Shooting hoops later that night with Joey helped keep his thoughts under control. Joe was working for a landscaper that summer and trying to save up for a car he fantasized and talked about constantly. Matt listened for the millionth time about how great it would be when they turned sixteen and could drive and go to parties, pick up chicks.
“What do you think?” Joe asked, catching Matt off guard.
“Huh, oh sorry, dude. I missed that last bit.”
“Or all of it. What gives?”
“Nothing, tired I guess. Work is hard, but you know…good.”
Matt couldn’t talk to Joey about Jackie; he just didn’t understand. Since she wasn’t covered in lipstick and mascara and her clothes weren’t painted on, she failed to register on Joey’s radar. Even Matt didn’t fully comprehend his attraction to her, but he could deny it no longer.
Feeling like he might explode and say something he might regret, Matt decided it best to call it a night with Joey. He told him he was going to see if there was any pizza left from dinner and catch some sports on television.
“Okay, you’re on for the pool tomorrow, right?”
“Oh yeah, don’t leave without me. Wake me if you have to,” Matt called back as he walked toward his back door.
“Dude, we’re not going until like two in the afternoon. You’ll be up.”
Matt spun the basketball on his forefinger. “Ya never know.”

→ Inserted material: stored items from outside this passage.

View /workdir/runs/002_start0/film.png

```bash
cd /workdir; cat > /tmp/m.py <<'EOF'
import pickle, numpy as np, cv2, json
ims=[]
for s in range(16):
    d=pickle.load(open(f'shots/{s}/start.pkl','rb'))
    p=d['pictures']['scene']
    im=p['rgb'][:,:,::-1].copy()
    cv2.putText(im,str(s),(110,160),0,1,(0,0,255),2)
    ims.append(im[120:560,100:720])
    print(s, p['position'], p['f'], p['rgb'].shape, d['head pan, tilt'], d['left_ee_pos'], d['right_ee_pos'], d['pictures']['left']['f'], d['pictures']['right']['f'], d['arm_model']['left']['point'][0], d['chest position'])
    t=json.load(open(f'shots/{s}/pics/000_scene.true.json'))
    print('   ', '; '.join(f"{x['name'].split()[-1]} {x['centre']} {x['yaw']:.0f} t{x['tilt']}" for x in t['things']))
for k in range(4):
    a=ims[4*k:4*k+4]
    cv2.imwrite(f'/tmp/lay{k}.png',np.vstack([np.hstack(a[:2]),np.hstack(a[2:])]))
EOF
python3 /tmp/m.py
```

They rode their bikes and met up with Dave and Brian at the entrance to the town pool. Hot from the ride, they threw their towels, shirts, sneakers, and balled-up socks in a heap by a chair and noisily jumped in. Jackie and her friends couldn’t help but notice the raucous foursome.
“God, those guys are obnoxious!”
“They must be from the town high school,” Tiffany snorted from behind her gossip magazine.
“Oh, for sure. In fact, I think a couple of them are supposed to be ‘stars’ on the football team or something.” Morgan had pulled up her sunglasses to get a better look.
“Basketball,” Jackie added meekly, glad that Brianna was at Sydney’s Cape Cod house for the weekend.
“Oh, that’s right. Jackie knows them. Family friends or something, right?”
“Something like that,” she answered. “Hey, who wants a coke?” Jackie stood up, trying to cause a diversion before the conversation about Matt went any further.
Matt still had no idea the girls were there and continued to horse around. He tried to pull down Brian’s trunks while also avoiding getting drowned by Joey. Dave performed cannonballs until one got too close to some little kids.
A whistle blew.
“Okay, tough guys, out for rough-housing,” the tan, preppy-looking lifeguard yelled while giving the “ejected” sign with his thumb to Matt and his friends.
“We were just leaving anyway. This pool is lame,” Joey announced, clearly humiliated but trying to act tough. They heaved themselves out of the water and toward their belongings piled near the entrance.
Jackie was still over at the snack stand finishing her drink. She was unavoidable, but she tried to make herself invisible behind an umbrella. She tried to divert her friends’ attention by pointing out someone’s cute shirt, but it was hopeless. It always was.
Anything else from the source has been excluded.